Em São Paulo e outras capitais, existem centros de educação e reabilitação para agressores, previstos já na Lei Maria da Penha (art. 35, V) desde 2006. São equipamentos que não oferecem uma punição desenfreada, mas possibilidade de mudança através de educação sobre gênero, masculinidade não-tóxica, e responsabilização.
A Prefeitura de Maringá não menciona possuir programa estruturado nesta linha. O Plano de Políticas Públicas para Mulheres 2026-2029 não detalha iniciativa de reeducação de agressores como componente de sua estratégia de “Enfrentamento às Violências Contra as Mulheres”. É omissão estratégica que reduz a potência de proteção.
Pragmatismo Como Ética
Violência doméstica não se resolve com discurso. Resolve-se com: (1) resposta judicial rápida (reduzir seis para dois dias); (2) proteção contínua (monitoramento eletrônico); (3) transformação do agressor (reeducação); (4) segurança da vítima (abrigo, renda, assistência psicossocial integrada).

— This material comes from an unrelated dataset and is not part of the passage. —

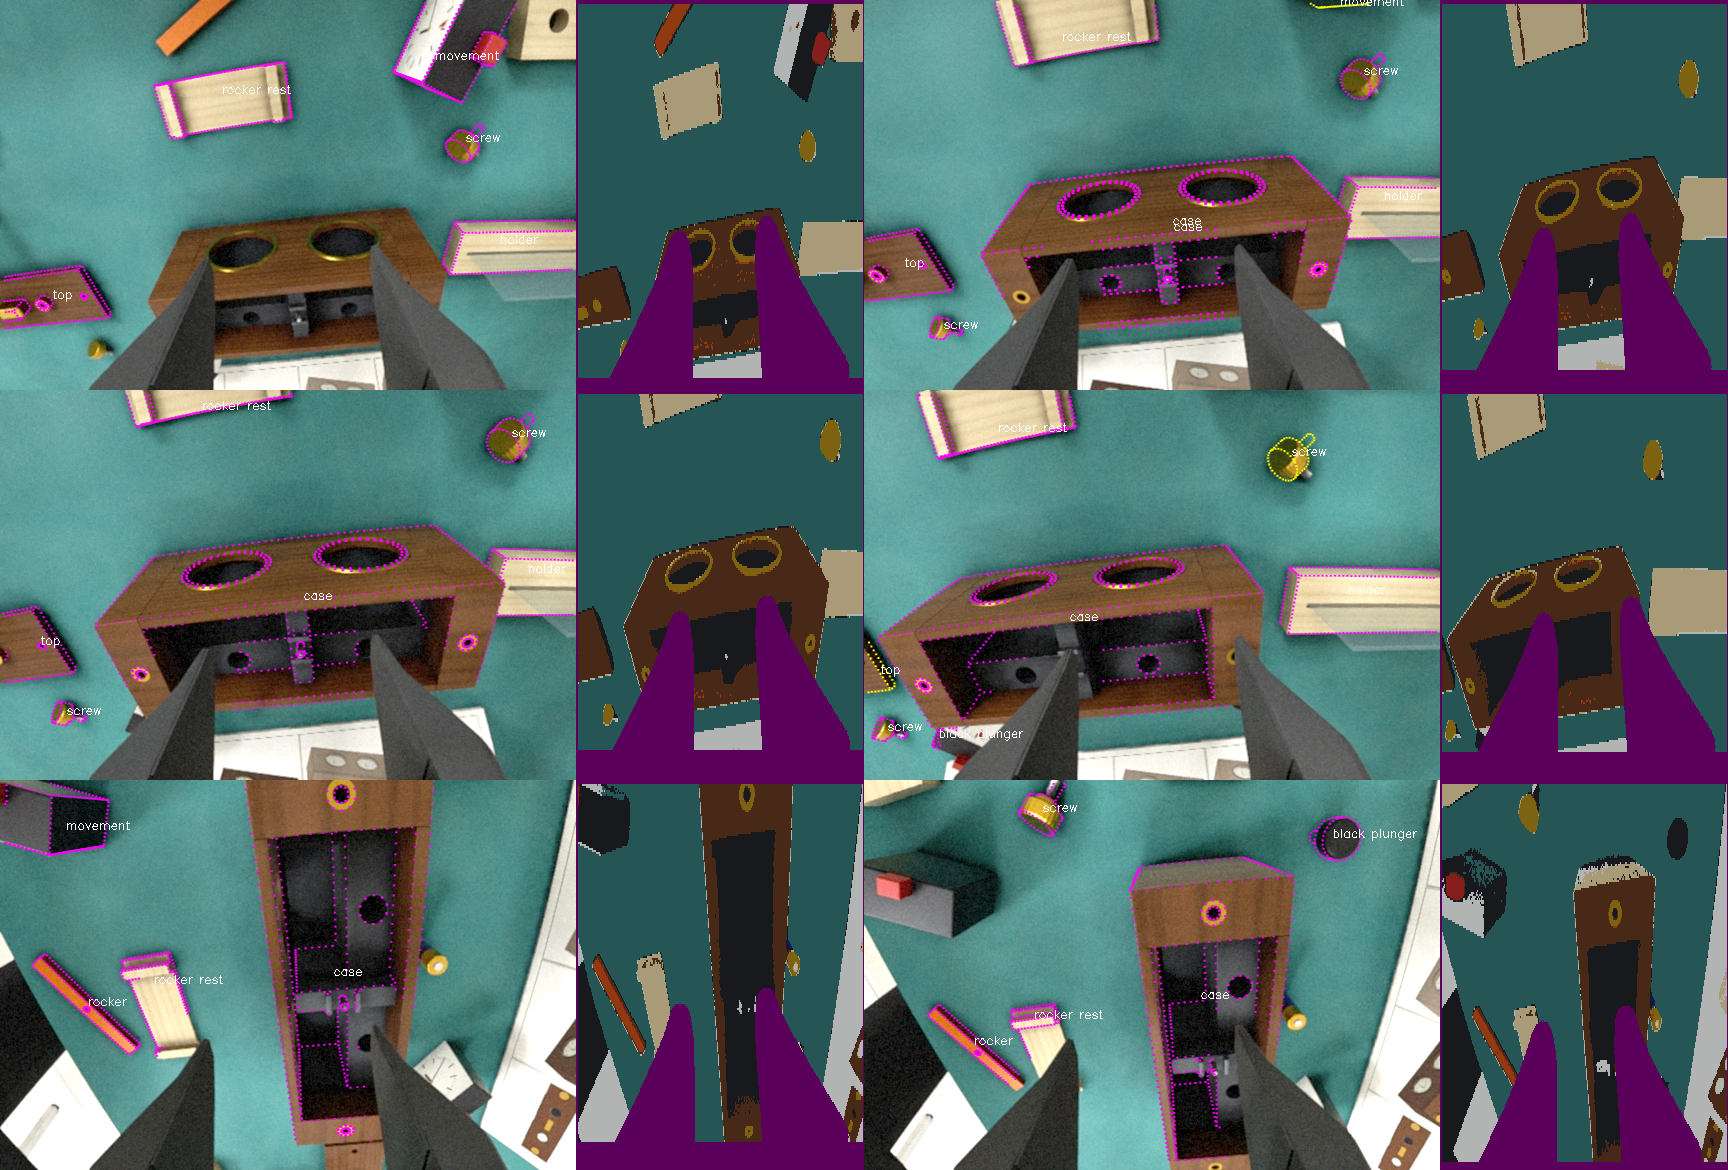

Maringá tem competência técnica para isto. Tem cidades maiores, com menos recursos, fazendo. Falta vontade política concentrada e articulada.
A Câmara Municipal deveria fazer desta sua bandeira prioritária. Não por ativismo, mas por pragmatismo: proteger mulheres é proteger a cidade. Reduzir tempo de medida protetiva de seis para dois dias é eficiência que salva vidas. Implementar reeducação de agressores é redução de demanda futura por proteção. Monitorar dados é transparência que permite ajuste contínuo.
Isto é gestão. Isto é democracia. Isto é o que Maringá merece.